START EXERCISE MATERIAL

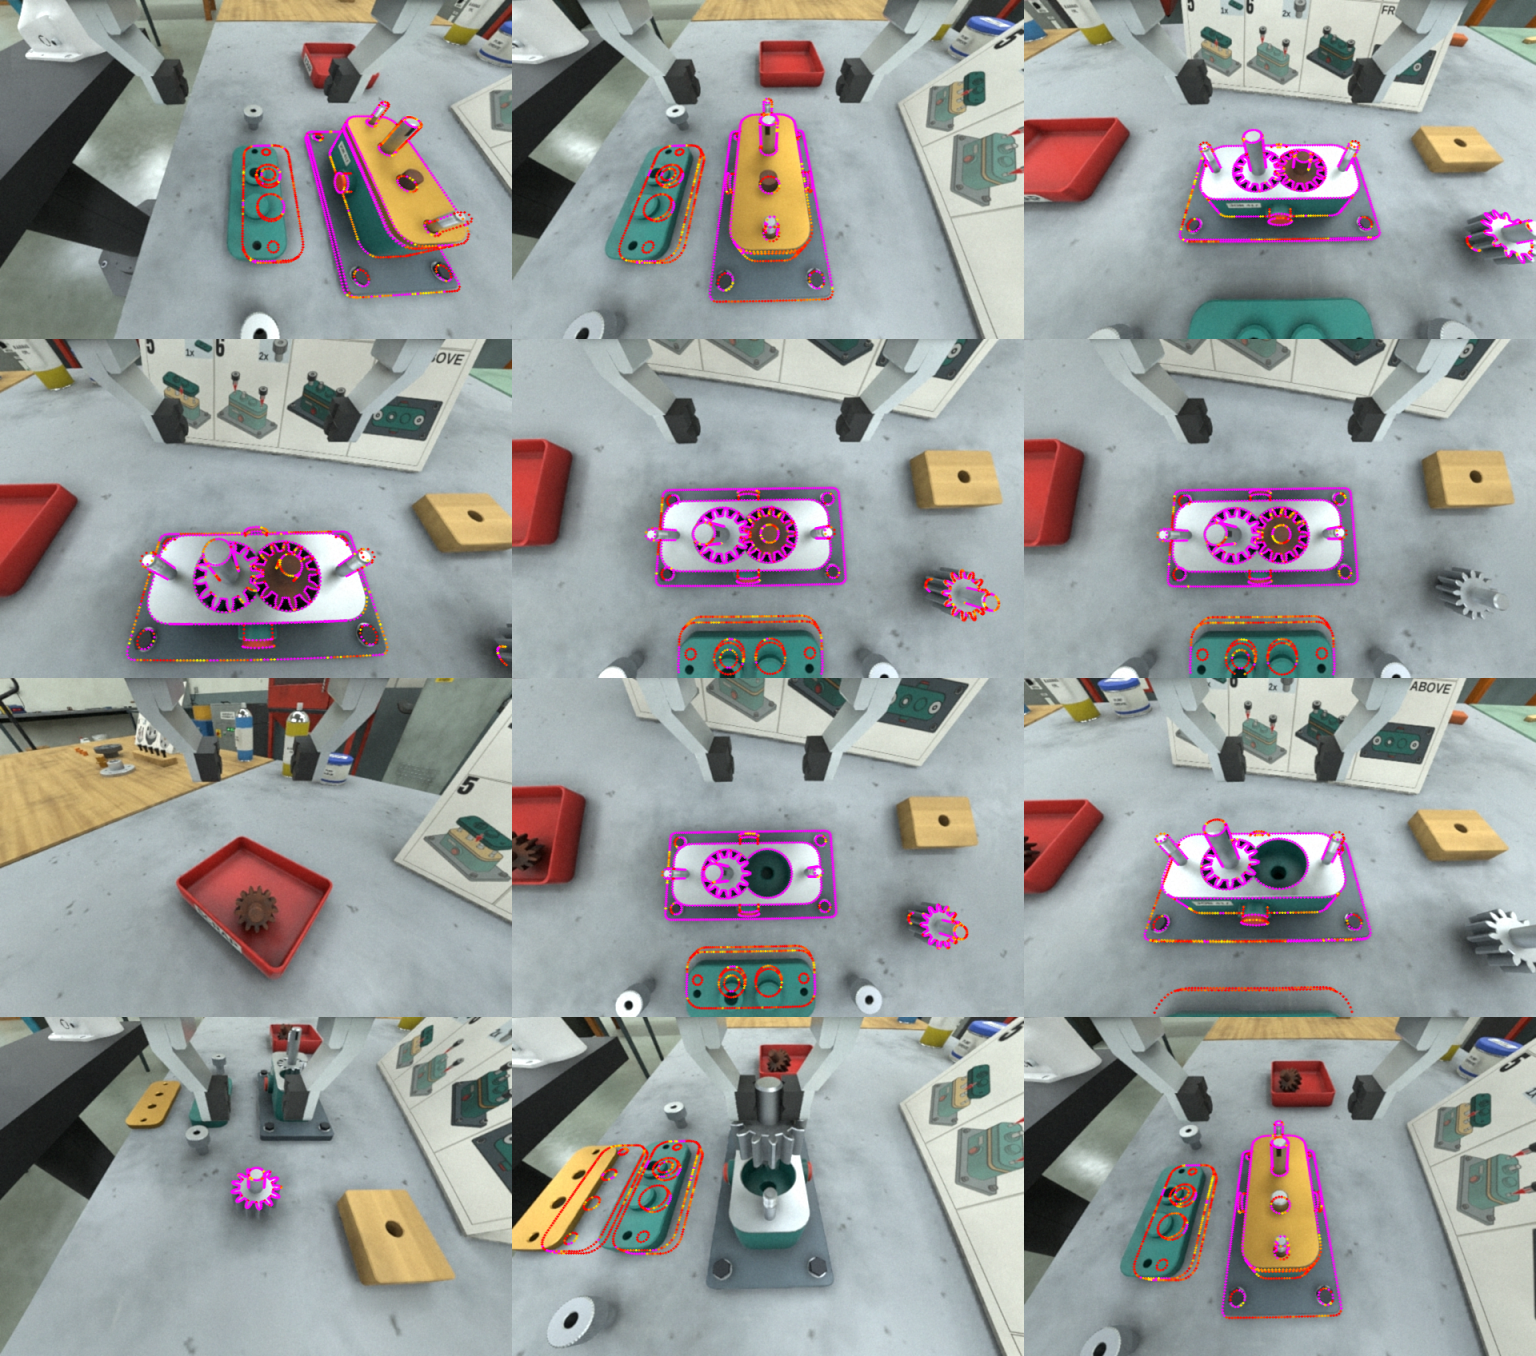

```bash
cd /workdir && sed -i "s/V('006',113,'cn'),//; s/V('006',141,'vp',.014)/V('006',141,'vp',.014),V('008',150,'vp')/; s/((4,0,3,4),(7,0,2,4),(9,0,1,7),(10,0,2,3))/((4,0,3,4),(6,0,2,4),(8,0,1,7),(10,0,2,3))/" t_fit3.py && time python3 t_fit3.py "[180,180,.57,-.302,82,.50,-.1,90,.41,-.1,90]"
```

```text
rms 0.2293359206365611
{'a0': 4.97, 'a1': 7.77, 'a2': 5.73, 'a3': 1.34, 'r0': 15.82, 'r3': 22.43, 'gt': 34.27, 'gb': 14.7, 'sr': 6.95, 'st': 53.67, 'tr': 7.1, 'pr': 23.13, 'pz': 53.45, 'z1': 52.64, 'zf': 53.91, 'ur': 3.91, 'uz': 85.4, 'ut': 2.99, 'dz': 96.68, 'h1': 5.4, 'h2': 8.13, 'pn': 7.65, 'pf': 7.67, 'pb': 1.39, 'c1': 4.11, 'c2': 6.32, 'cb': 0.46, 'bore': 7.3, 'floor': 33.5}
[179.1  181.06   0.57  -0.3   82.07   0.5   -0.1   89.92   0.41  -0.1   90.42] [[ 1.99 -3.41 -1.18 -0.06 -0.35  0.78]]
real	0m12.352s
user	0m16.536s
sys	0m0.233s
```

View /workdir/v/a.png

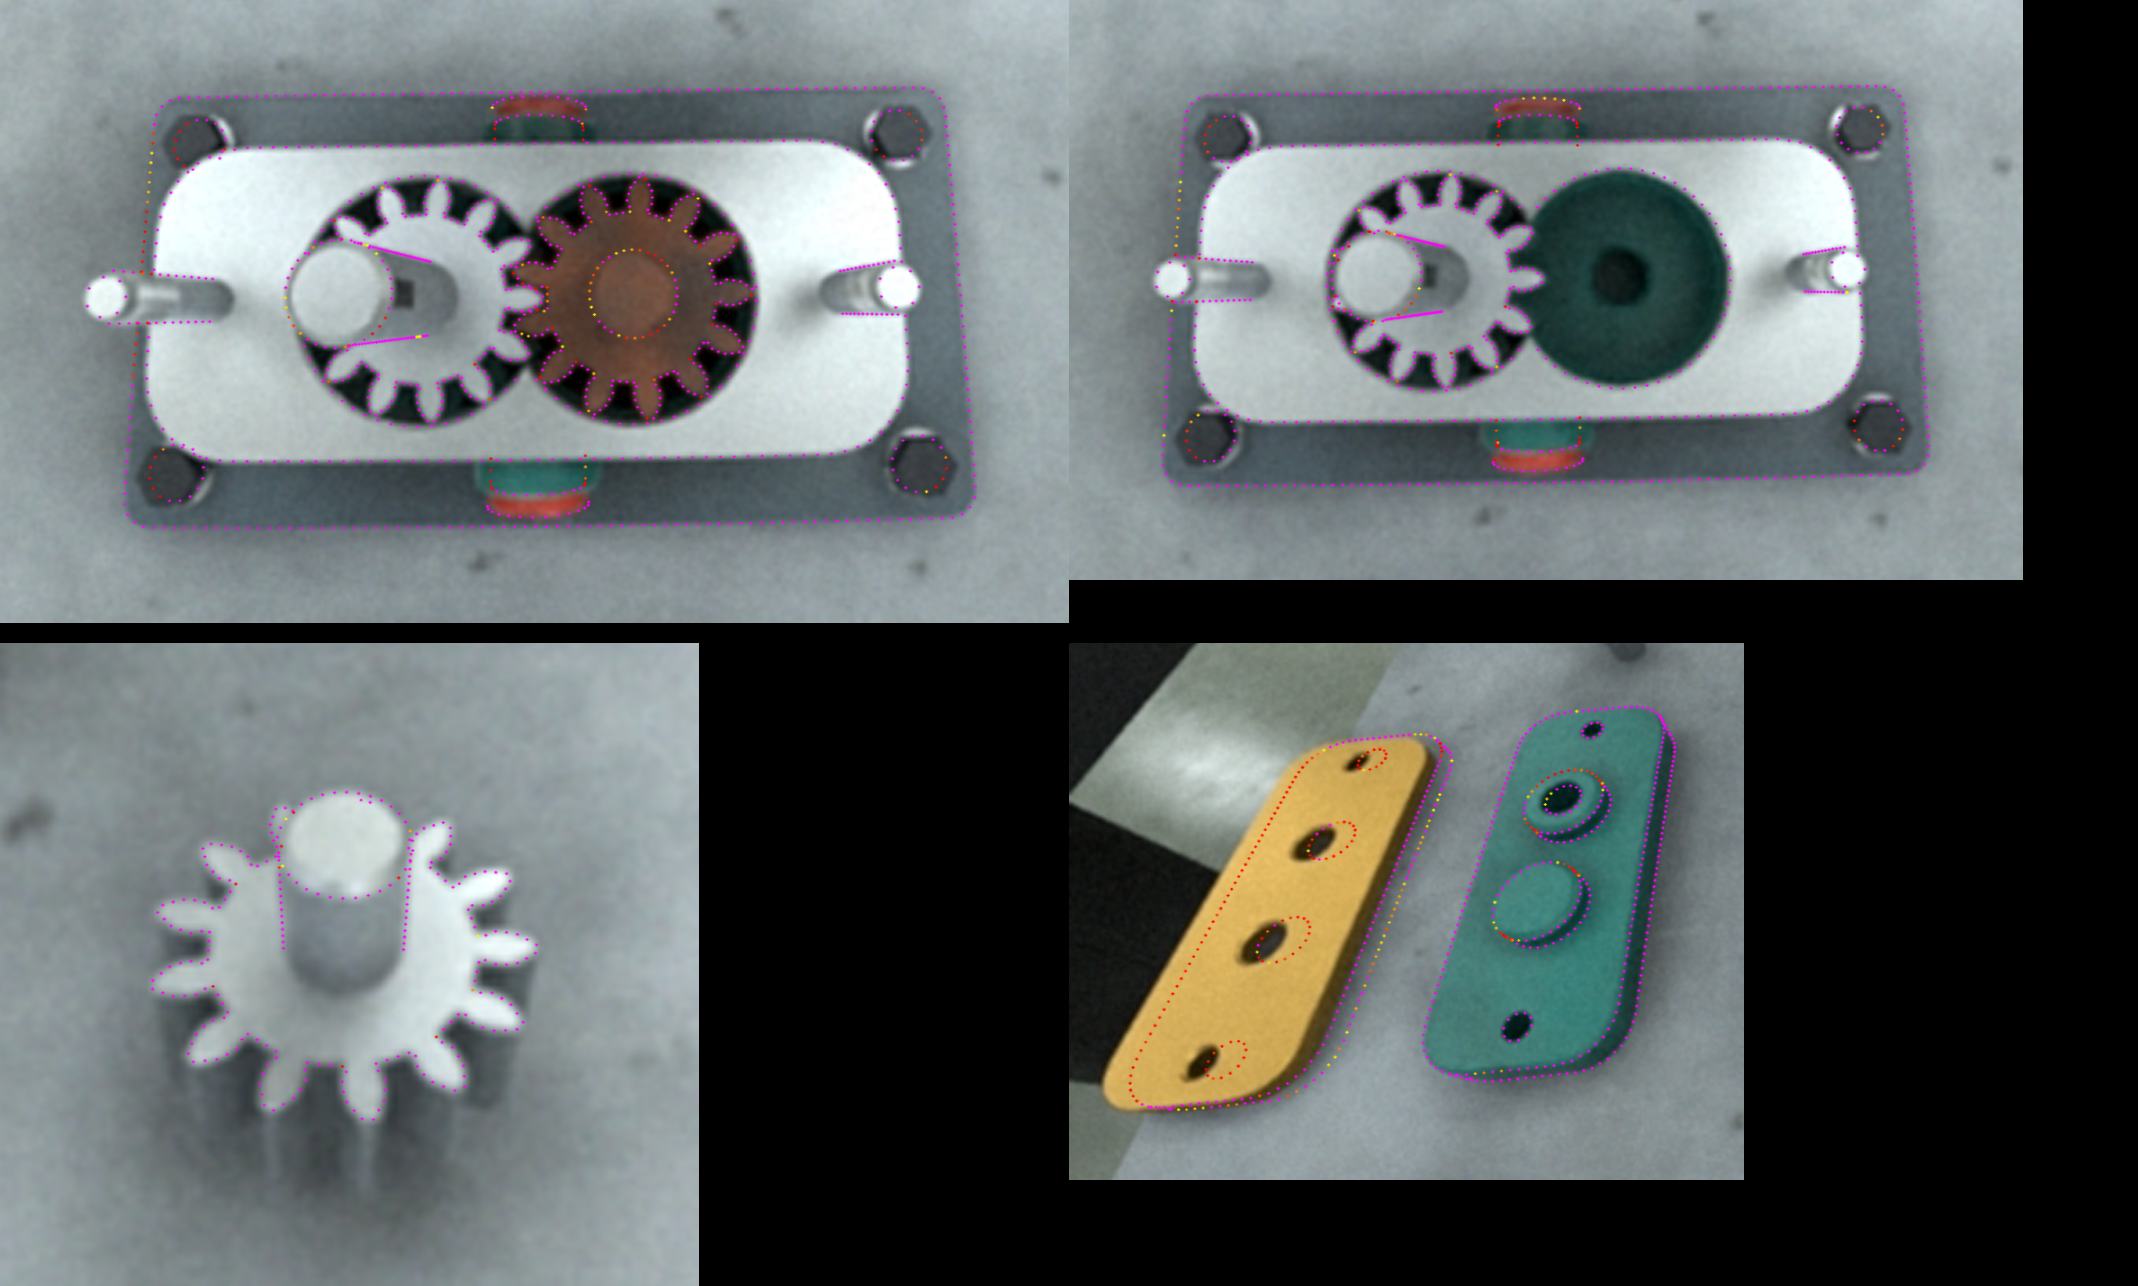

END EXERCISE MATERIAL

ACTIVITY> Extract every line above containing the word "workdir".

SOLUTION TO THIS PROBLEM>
cd /workdir && sed -i "s/V('006',113,'cn'),//; s/V('006',141,'vp',.014)/V('006',141,'vp',.014),V('008',150,'vp')/; s/((4,0,3,4),(7,0,2,4),(9,0,1,7),(10,0,2,3))/((4,0,3,4),(6,0,2,4),(8,0,1,7),(10,0,2,3))/" t_fit3.py && time python3 t_fit3.py "[180,180,.57,-.302,82,.50,-.1,90,.41,-.1,90]"
View /workdir/v/a.png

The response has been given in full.